Datum: 16.01.2014Quelle: Destatis Ort: Wiesbaden

Preistreibend wirkten im Jahr 2013 vor allem die Nahrungsmittel. Der Einfluss auf die Gesamtteuerung hat sich hier im Vergleich zum Vorjahr 2012 nochmals verstärkt. Nahrungsmittel insgesamt verteuerten sich 2013 für die Verbraucher spürbar um 4,4 % gegenüber 2012. Preiserhöhungen gab es 2013 in allen Nahrungsmittelbereichen. Besonders deutlich waren sie bei Gemüse (+ 6,1 %; darunter Kartoffeln: + 28,7 %) und Obst (+ 7,2 %; darunter Äpfel: + 14,9 %) sowie Speisefetten und Speiseölen (+ 8,3 %; darunter Butter: + 16,1 %).

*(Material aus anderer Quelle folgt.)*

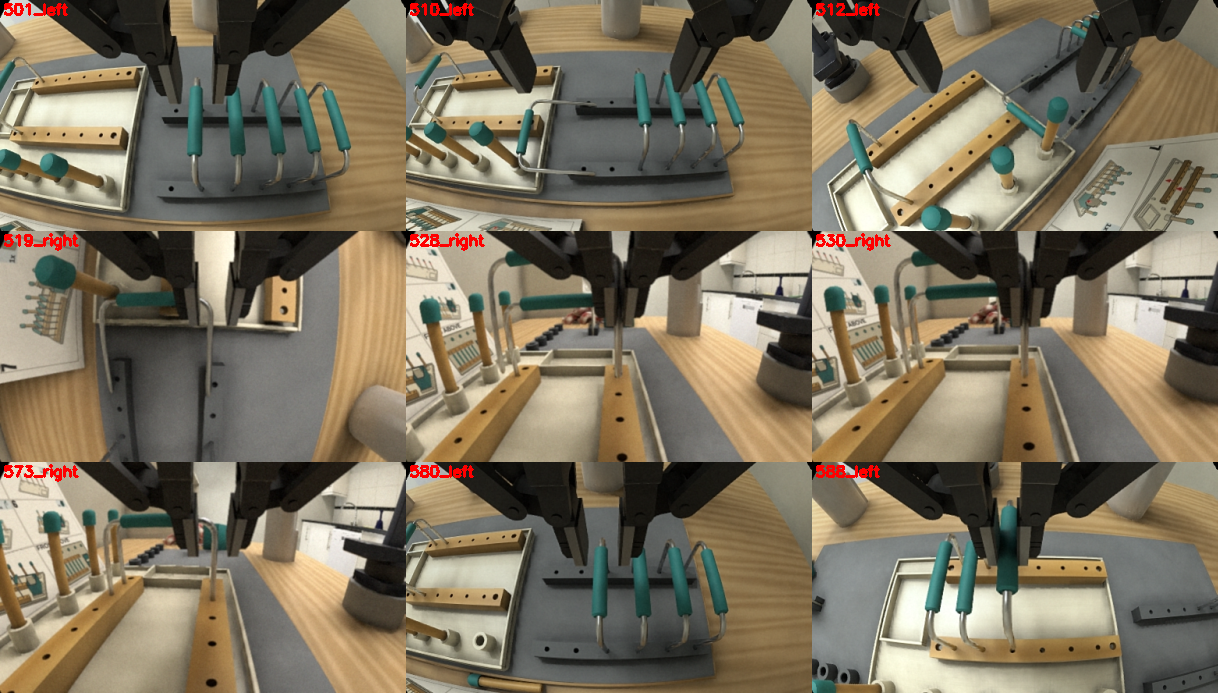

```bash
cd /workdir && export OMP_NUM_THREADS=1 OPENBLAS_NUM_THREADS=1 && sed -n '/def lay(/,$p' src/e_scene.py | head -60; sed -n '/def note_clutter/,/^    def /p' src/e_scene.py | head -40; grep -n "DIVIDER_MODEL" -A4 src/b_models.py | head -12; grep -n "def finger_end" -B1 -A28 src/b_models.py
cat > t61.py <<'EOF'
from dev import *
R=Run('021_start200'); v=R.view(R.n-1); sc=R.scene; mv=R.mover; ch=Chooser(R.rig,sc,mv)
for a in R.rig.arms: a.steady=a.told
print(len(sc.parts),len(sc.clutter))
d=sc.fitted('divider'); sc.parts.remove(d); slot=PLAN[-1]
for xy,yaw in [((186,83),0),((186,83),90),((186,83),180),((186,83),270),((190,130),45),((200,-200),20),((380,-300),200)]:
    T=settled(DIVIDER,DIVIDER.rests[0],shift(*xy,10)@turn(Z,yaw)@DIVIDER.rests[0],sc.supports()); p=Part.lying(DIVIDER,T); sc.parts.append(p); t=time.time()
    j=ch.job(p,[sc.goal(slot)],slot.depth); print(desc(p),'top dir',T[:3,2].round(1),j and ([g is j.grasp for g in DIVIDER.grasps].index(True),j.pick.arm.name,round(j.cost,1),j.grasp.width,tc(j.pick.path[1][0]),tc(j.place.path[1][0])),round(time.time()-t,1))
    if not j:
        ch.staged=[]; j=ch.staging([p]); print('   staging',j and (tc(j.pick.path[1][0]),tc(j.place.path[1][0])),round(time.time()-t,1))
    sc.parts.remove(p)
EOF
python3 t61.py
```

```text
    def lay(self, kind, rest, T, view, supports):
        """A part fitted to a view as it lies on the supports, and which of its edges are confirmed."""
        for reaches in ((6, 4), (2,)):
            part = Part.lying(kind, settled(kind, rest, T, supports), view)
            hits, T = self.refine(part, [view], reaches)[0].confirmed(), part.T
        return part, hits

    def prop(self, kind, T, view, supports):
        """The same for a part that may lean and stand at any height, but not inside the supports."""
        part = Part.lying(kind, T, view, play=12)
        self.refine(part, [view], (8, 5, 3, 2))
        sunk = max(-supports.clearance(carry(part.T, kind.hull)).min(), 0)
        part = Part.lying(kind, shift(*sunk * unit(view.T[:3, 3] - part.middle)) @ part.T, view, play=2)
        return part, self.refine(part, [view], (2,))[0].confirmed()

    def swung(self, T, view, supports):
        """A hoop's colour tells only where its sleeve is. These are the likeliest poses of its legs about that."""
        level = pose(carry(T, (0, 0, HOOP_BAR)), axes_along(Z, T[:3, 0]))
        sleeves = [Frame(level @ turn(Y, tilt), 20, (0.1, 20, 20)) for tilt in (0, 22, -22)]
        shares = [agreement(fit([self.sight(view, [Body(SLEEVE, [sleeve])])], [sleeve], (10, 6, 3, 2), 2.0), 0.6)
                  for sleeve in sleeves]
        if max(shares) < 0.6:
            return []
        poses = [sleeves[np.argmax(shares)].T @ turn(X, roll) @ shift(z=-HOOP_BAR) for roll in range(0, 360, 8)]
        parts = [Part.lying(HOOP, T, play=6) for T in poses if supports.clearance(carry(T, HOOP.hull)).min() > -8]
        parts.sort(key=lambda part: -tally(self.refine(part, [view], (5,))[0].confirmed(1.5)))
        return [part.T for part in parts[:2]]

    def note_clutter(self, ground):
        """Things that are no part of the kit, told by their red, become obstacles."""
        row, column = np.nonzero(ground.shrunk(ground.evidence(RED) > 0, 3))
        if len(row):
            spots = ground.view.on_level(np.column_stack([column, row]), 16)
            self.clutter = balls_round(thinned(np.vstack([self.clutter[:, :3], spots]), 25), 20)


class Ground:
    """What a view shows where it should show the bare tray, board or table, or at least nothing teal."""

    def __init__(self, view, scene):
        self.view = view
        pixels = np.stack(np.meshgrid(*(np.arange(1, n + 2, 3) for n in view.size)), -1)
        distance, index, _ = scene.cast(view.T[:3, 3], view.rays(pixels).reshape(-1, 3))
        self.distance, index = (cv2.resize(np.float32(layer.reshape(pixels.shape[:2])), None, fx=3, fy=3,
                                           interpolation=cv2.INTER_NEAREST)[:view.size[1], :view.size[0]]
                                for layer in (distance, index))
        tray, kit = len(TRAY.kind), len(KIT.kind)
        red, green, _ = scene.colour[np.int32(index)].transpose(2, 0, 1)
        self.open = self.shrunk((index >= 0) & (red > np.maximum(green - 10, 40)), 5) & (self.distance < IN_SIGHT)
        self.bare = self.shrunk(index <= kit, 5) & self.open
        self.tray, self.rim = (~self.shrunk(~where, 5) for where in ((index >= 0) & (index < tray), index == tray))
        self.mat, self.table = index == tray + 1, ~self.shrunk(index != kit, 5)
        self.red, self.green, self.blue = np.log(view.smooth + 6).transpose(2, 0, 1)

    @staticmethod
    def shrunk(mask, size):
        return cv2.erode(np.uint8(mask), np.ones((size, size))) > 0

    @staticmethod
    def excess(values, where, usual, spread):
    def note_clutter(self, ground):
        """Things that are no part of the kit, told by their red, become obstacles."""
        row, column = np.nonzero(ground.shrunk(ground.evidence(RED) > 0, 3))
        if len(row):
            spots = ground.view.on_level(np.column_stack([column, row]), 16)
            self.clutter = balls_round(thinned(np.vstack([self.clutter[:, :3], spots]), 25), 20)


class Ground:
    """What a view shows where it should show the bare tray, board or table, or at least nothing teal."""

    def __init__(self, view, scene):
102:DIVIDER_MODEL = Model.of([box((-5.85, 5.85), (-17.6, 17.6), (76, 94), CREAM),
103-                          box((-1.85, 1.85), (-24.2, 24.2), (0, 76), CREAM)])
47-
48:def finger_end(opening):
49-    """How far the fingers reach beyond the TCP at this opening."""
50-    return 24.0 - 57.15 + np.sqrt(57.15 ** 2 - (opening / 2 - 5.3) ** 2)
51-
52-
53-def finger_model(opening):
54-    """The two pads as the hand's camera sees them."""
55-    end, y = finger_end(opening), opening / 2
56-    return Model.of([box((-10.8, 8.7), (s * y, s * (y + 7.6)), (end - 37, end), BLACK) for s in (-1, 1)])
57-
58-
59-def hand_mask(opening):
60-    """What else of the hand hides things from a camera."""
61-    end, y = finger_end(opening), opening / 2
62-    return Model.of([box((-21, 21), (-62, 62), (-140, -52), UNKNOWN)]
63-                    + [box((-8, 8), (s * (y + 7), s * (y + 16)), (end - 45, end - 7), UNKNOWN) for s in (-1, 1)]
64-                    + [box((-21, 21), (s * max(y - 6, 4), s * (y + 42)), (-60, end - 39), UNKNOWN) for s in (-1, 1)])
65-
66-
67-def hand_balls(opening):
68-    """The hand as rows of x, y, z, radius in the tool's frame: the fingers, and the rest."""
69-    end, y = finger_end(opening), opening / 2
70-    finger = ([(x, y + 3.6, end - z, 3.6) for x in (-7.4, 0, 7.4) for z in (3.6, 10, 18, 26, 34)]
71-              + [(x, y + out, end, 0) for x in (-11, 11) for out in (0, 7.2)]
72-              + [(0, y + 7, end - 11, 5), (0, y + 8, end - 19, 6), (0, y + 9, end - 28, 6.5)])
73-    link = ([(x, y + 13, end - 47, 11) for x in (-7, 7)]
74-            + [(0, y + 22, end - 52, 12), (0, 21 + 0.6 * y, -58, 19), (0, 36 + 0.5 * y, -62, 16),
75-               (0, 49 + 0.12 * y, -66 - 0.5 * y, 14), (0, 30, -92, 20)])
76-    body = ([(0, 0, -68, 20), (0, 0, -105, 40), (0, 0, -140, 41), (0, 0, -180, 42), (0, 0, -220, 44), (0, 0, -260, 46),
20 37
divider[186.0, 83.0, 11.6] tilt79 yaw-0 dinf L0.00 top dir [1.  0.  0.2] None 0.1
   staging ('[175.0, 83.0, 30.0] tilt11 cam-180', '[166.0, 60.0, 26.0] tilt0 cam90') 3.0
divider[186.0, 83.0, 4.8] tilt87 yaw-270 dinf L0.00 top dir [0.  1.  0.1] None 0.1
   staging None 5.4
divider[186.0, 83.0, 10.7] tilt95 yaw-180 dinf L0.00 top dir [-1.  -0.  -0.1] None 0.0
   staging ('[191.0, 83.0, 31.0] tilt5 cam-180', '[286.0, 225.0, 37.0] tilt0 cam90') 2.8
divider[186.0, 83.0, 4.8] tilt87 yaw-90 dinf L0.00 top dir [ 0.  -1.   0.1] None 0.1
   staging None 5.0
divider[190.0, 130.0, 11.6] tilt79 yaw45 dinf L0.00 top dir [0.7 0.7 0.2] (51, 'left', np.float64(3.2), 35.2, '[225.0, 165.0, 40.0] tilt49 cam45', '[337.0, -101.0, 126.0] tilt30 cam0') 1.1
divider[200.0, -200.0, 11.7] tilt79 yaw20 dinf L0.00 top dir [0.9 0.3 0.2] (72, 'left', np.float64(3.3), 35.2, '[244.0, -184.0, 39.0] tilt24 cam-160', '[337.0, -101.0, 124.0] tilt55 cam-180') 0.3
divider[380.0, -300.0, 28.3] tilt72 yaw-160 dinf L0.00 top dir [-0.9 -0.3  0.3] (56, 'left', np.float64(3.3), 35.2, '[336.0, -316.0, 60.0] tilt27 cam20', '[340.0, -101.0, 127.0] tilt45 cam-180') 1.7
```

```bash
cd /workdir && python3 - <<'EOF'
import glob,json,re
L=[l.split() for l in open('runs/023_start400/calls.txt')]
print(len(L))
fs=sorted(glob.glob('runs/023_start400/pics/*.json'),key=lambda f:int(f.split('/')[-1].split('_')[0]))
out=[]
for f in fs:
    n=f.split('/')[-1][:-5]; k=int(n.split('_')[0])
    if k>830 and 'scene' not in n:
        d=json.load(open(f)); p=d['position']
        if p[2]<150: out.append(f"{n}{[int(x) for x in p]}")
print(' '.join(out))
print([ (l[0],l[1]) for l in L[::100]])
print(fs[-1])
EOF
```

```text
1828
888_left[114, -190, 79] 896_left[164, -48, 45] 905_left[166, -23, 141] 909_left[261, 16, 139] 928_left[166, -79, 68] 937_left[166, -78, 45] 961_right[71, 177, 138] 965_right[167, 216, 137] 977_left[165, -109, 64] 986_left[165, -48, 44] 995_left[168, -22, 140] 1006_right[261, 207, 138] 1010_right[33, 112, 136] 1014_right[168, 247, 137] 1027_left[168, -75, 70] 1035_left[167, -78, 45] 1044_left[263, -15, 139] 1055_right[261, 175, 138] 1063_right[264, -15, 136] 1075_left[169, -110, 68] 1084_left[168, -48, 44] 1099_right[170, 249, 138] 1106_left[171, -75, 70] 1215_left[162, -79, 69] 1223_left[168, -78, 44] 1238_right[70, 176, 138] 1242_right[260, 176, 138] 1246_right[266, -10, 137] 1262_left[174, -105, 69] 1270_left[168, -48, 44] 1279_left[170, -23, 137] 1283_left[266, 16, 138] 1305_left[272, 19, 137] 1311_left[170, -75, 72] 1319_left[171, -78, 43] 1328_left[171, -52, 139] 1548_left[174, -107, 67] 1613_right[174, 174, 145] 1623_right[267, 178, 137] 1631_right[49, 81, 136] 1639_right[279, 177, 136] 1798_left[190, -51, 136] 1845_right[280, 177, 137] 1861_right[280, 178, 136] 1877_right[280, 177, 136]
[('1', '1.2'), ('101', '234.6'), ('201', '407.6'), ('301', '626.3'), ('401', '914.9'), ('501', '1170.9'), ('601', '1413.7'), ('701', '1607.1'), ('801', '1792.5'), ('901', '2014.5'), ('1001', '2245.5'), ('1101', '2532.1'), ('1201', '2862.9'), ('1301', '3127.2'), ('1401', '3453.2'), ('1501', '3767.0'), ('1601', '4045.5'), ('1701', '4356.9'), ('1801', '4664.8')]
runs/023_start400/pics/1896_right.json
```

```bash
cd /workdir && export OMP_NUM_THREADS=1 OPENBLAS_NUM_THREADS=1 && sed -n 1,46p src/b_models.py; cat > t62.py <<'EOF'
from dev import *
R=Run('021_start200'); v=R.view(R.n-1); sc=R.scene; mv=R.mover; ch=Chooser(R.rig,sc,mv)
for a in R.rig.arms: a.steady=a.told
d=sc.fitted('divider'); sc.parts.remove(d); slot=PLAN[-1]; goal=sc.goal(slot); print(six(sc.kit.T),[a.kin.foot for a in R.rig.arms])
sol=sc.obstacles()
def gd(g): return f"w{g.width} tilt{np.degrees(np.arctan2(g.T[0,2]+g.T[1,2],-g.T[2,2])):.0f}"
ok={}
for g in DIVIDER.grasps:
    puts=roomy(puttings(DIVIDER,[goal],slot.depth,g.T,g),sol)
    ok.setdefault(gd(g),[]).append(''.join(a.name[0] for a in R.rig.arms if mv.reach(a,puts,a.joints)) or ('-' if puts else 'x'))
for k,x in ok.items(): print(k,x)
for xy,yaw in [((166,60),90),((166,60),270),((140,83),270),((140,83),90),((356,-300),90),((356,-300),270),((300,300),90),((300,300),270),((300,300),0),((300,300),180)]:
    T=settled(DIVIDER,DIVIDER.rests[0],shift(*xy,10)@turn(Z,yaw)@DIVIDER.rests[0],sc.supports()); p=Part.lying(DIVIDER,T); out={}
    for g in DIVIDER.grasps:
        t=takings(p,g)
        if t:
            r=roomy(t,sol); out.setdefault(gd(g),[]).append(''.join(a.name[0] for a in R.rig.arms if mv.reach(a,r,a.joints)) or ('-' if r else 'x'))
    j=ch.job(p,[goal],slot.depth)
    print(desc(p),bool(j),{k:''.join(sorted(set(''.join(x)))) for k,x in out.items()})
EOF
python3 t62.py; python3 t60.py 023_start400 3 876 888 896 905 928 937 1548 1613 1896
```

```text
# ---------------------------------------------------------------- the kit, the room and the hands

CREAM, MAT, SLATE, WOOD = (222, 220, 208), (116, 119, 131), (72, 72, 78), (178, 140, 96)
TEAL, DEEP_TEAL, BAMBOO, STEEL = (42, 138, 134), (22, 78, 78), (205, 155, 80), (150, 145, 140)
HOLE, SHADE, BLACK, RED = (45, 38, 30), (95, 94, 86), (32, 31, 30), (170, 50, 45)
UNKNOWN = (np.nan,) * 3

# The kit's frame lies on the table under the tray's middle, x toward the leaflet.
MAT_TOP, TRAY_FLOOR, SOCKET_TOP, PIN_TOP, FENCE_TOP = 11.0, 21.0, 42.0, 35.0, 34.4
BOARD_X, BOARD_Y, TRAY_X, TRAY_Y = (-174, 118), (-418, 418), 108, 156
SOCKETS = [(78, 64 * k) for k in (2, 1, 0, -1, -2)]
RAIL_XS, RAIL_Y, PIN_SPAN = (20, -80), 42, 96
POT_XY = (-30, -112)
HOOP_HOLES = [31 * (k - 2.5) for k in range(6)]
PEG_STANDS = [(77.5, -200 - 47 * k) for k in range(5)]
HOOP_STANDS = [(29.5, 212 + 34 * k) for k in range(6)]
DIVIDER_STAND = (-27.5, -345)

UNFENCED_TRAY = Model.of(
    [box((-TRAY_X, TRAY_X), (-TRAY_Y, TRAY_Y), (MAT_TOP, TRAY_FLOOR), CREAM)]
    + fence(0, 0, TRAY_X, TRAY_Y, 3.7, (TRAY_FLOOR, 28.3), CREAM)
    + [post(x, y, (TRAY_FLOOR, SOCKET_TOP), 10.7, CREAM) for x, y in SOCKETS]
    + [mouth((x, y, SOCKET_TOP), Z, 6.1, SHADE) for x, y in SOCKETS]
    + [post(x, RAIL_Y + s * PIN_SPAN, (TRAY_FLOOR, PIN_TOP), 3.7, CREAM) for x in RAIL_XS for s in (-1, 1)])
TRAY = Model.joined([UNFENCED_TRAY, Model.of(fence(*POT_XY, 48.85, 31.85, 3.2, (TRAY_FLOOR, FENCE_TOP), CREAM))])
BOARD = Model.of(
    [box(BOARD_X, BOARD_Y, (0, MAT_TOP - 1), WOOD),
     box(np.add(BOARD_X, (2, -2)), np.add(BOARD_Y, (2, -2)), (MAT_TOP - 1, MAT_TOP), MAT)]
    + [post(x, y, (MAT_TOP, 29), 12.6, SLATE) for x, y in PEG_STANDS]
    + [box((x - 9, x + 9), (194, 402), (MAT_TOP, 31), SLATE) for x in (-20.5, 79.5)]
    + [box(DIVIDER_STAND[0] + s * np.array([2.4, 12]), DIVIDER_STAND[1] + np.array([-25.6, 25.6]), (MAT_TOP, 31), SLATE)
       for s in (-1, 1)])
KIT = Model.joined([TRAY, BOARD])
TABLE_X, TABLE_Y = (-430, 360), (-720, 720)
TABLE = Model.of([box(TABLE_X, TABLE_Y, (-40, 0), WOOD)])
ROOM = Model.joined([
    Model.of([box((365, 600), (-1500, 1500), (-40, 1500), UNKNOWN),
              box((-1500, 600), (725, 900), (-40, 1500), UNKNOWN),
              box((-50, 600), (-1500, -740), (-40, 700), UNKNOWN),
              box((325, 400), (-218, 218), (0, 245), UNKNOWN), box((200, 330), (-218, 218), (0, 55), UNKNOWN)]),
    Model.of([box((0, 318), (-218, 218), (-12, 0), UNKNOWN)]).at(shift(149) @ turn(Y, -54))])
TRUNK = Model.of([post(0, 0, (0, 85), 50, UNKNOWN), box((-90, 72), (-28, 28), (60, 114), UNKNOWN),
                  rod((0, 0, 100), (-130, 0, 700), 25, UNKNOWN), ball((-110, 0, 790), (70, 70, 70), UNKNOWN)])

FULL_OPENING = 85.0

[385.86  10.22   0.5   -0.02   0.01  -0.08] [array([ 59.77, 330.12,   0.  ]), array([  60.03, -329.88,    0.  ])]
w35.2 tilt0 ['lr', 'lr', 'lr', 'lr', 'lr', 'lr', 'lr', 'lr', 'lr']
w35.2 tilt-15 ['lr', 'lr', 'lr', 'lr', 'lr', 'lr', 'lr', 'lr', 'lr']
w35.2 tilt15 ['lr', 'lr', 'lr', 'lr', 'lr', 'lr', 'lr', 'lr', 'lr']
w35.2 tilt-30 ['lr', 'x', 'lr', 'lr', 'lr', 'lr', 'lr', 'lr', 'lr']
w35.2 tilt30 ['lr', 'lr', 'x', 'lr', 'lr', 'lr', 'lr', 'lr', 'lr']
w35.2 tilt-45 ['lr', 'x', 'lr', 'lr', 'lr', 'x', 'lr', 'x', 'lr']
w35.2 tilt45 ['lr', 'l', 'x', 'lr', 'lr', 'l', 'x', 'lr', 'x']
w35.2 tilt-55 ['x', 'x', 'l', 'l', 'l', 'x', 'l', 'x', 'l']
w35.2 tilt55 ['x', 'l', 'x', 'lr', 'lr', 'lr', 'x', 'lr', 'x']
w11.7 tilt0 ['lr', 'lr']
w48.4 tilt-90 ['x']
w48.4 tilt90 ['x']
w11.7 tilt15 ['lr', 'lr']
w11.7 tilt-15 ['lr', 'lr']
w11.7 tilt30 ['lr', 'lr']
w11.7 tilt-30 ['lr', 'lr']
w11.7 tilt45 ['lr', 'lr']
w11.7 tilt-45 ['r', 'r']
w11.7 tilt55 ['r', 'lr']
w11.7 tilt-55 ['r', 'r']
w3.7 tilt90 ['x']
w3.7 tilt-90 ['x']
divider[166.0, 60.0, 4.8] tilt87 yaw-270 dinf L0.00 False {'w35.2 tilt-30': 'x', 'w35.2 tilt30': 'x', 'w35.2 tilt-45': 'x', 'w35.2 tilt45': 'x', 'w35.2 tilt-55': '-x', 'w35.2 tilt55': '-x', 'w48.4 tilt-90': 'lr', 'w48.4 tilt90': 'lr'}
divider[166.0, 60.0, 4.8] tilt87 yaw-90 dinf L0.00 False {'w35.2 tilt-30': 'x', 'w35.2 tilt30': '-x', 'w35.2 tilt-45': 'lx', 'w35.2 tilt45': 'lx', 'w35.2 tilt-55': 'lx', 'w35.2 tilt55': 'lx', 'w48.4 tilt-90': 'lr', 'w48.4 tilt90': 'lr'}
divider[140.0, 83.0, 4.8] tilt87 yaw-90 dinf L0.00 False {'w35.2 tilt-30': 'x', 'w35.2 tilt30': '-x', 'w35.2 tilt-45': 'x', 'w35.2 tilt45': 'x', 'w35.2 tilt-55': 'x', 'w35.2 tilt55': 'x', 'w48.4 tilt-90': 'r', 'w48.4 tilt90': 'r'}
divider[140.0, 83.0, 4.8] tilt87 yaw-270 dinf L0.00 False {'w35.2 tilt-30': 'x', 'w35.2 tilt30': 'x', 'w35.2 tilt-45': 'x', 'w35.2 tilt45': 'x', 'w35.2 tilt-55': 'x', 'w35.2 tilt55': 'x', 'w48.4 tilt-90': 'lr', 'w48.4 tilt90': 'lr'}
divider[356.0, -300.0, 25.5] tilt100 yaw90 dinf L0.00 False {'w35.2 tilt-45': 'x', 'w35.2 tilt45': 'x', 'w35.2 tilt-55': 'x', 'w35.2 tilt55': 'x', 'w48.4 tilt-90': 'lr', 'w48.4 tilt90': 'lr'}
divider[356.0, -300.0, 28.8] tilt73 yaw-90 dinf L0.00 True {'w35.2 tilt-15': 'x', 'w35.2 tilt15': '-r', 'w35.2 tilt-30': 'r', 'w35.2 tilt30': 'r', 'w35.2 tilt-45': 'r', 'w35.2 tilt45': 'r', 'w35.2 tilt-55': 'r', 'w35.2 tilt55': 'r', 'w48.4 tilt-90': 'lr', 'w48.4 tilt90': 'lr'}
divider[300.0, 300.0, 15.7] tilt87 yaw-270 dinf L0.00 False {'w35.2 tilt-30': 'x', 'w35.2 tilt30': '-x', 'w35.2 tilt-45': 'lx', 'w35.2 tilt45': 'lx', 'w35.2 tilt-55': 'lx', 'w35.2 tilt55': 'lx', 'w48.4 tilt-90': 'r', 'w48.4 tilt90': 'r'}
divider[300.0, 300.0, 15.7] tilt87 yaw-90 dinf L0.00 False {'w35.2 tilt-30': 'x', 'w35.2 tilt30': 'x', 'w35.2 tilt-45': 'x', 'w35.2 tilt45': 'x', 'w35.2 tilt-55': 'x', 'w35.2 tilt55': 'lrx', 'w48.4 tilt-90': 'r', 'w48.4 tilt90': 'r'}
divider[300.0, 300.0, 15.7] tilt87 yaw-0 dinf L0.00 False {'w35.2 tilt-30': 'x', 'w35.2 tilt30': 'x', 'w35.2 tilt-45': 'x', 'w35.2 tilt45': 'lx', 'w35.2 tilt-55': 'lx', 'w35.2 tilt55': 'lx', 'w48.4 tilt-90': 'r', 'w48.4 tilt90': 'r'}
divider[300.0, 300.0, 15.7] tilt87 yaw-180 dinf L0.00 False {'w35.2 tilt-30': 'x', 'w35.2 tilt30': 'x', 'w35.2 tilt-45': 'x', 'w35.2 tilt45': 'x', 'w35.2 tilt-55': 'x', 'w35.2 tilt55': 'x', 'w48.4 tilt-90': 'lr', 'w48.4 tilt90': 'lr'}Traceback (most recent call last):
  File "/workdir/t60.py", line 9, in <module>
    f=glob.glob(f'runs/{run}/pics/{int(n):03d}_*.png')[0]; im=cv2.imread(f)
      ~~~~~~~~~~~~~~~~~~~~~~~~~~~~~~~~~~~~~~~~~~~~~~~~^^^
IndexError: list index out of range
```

Günstiger als 2012 waren 2013 beispielweise Kaffee, Kakao und Tee (- 3,3 %) sowie Geräte der Unterhaltungselektronik (- 5,9 %) und der Informationsverarbeitung (- 7,8 %).

Im Jahresdurchschnitt 2013 stiegen die Verbraucherpreise in Deutschland gegenüber 2012 nur um 1,5 %. Wie das Statistische Bundesamt (Destatis) mitteilt, lag die Jahresteuerungsrate damit deutlich niedriger als in den beiden Vorjahren (2012: + 2,0 %; 2011: + 2,1 %). Eine niedrigere Teuerung im Jahresdurchschnitt hatte es zuletzt 2010 gegeben (+ 1,1 % gegenüber 2009).

Zum Jahresende 2013 zog die Inflationsrate leicht an. Im Dezember lag sie – gemessen am Verbraucherpreisindex – bei + 1,4 % (November 2013: + 1,3 %). Für 2013 wurden in allen Monaten und somit auch im Jahr Inflationsraten unterhalb von 2 % ermittelt.

Energie insgesamt verteuerte sich 2013 um 1,4 % gegenüber 2012. In den Vorjahren 2012 bis 2010 wurden deutlich höhere Jahresteuerungen ermittelt, der Einfluss der Energie auf die Gesamtteuerung hat sich somit abgeschwächt. Die Preisentwicklung der einzelnen Energieprodukte fiel 2013 unterschiedlich aus: So standen dem Preisanstieg bei Strom (+ 11,9 %) vor allem infolge der Erhöhung der EEG-Umlage fallende Preise für leichtes Heizöl (- 6,0 %) und Kraftstoffe (- 3,4 %) gegenüber.

Unter den Waren wurden vor allem die Verbrauchsgüter (+ 2,3 %) teurer. Neben den Nahrungsmitteln und einzelnen Energieprodukten verteuerten sich Zeitungen und Zeitschriften (+ 4,4 %) sowie Tabakwaren (+ 2,9 %) deutlich.